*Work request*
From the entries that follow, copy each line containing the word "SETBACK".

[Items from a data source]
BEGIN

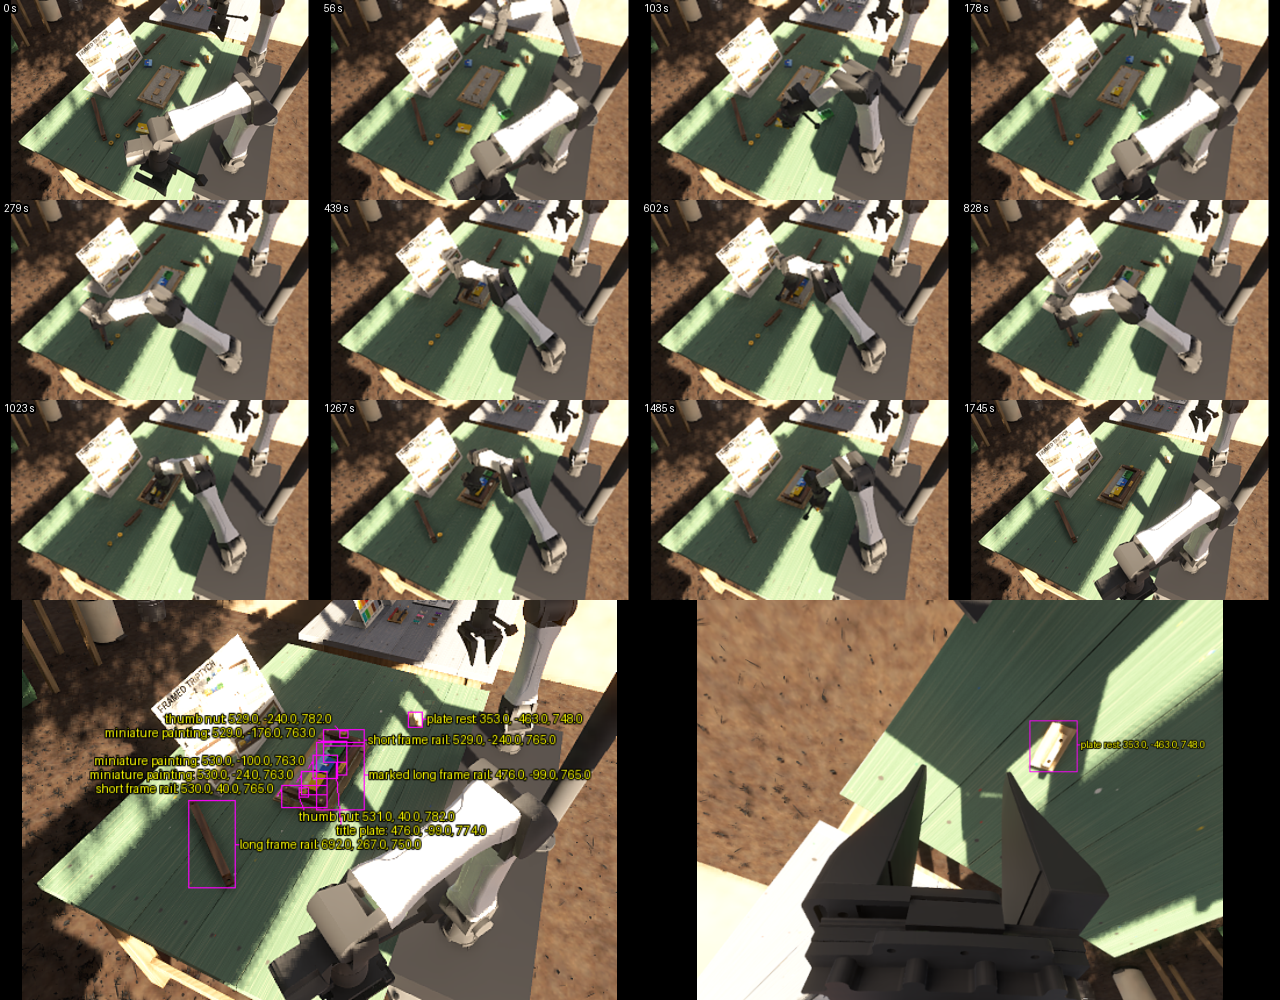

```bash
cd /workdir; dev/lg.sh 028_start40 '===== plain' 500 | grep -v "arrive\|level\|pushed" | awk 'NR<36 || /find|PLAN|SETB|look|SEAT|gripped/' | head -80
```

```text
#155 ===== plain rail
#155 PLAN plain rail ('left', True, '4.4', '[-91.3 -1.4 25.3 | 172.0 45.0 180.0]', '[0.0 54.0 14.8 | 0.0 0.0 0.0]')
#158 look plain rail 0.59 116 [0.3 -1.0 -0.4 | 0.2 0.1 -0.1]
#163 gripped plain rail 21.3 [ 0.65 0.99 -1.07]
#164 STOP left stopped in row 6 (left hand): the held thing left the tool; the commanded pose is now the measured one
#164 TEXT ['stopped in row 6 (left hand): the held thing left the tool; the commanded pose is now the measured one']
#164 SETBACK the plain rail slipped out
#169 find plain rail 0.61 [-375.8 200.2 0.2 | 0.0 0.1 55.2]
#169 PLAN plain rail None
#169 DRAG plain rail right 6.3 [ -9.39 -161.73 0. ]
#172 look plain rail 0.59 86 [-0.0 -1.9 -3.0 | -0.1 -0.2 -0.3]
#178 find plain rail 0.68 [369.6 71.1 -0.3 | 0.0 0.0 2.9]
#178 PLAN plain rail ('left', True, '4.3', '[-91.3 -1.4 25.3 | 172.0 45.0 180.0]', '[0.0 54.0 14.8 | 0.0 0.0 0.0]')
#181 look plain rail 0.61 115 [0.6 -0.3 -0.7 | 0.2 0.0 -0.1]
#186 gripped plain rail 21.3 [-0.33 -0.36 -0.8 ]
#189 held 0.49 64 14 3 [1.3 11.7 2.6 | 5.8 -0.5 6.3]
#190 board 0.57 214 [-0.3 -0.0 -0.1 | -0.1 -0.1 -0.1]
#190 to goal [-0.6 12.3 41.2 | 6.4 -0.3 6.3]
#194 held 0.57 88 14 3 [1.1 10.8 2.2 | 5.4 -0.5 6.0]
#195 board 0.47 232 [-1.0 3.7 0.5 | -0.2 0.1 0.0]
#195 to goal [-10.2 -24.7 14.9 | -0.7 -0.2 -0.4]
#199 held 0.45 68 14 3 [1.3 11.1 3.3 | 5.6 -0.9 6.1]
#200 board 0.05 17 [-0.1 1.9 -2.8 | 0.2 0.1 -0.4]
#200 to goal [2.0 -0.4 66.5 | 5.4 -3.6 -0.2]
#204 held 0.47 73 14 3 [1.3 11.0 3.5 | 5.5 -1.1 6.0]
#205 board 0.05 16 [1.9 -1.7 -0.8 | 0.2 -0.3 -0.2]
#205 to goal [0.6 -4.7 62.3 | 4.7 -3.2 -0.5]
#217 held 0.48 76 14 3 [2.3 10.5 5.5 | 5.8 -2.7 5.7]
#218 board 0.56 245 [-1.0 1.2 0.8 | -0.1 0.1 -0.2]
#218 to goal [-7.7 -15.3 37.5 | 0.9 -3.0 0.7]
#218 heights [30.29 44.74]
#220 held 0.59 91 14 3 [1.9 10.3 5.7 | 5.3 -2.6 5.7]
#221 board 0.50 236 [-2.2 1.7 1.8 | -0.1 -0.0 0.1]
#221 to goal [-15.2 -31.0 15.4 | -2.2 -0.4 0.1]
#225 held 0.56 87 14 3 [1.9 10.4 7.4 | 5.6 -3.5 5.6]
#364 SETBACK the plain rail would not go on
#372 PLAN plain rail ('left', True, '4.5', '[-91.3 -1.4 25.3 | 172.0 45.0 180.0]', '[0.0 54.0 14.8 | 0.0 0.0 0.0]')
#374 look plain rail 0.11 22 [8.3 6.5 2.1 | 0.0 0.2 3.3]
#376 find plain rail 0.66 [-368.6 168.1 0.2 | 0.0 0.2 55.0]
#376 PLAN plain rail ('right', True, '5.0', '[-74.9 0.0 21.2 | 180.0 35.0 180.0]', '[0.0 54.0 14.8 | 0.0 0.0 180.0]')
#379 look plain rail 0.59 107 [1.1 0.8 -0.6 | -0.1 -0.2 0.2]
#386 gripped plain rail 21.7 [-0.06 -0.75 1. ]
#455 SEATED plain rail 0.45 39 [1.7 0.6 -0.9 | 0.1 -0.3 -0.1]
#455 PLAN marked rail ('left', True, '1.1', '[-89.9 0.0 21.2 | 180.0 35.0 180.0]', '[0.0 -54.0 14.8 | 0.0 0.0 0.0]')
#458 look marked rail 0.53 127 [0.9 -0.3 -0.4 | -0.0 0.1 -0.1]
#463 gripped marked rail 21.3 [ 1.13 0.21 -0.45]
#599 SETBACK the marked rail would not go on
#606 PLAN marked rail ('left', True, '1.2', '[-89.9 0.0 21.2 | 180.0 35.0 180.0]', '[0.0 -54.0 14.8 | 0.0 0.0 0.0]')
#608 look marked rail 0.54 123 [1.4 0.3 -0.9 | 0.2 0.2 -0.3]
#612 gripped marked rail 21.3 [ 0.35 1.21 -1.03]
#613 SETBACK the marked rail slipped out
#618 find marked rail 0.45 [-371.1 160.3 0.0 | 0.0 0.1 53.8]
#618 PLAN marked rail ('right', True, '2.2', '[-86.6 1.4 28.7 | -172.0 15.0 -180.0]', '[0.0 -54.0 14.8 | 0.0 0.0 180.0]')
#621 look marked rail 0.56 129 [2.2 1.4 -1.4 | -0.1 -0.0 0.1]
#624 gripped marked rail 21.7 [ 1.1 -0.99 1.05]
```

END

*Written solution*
#164 SETBACK the plain rail slipped out
#364 SETBACK the plain rail would not go on
#599 SETBACK the marked rail would not go on
#613 SETBACK the marked rail slipped out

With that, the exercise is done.